En muchas religiones, el primer hombre está hecho de arcilla por un ser divino, algo que representa perfectamente la importancia que tenía la alfarería.
Aunque se pueden hacer muchas cosas la arcilla (las variedades de tejas y ladrillos son fundamentales en la construcción), lo más conocido es la alfarería y la fabricación de todo tipo de envases. En Gipuzkoa hay buena arcilla, pero históricamente ha habido pocos alfareros; el último alfarero tradicional de Gipuzkoa fue Gregorio Aramendi, de Zegama. Las tejas y ladrillos también eran fabricados a menudo por trabajadores procedentes del País Vasco francés o de Asturias. En estos casos normalmente se trataba de contratos temporales, firmados por ayuntamientos o particulares, en los que se determinaba dónde y cómo se obtenía la materia prima y el combustible y a quién correspondía la producción.

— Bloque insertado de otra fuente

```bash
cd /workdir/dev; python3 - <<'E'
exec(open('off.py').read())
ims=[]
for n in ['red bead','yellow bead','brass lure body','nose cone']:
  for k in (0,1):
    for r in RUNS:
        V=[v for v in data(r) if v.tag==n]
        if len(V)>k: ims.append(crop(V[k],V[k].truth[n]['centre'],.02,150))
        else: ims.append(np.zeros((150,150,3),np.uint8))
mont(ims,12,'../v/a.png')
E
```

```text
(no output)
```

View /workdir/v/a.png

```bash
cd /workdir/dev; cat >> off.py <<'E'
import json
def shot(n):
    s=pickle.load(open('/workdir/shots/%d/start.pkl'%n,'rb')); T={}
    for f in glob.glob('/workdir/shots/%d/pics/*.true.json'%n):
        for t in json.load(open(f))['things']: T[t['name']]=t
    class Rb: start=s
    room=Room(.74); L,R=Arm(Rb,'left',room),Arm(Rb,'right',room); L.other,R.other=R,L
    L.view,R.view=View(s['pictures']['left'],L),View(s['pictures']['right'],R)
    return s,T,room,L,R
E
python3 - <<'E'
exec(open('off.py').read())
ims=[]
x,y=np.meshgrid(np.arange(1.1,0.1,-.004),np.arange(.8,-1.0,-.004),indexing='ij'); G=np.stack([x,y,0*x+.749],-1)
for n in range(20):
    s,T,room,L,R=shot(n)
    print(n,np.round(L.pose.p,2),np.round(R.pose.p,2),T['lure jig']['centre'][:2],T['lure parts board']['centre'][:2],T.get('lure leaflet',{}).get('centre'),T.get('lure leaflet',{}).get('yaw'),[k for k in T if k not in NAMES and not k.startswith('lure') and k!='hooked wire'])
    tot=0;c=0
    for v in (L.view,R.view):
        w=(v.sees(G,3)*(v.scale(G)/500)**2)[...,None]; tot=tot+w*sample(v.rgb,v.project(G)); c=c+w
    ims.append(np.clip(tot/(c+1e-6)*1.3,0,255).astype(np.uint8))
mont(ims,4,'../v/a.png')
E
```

Es cierto que la arcilla de nuestro entorno era buena para hacer todo tipo de vasijas para el almacenamiento cántaras, jarras y líquidos; pero no para el fuego: "al ponerse al fuego se sabe cómo es el recipiente" dice el refrán, convirtiendo el problema práctico en metáfora. La mayoría de las ollas de Gipuzkoa habían sido elaboradas por mujeres y provenían de las provincias de Zamora y Valladolid: los alfareros guipuzcoanos las compraban allá, las traían, les daban un esmalte blanco y las vendían.
En Euskadi los alfareros eran hombres. Cuando parecía que la profesión estaba a punto de desaparecer, una mujer, Blanca Gómez de Segura, decidió formarse con José Ortiz de Zárate y se convirtió no sólo en alfarera sino en la maestra de generaciones posteriores. Entre las piezas que fabrica, quizá la más emblemática sea el cántaro vasco, el que se utilizaba para traer agua y se ponía sorbe la cabeza.
En el barrio Ollerías de Elosu (Álava) se puede visitar tanto el taller de Blanca como el museo.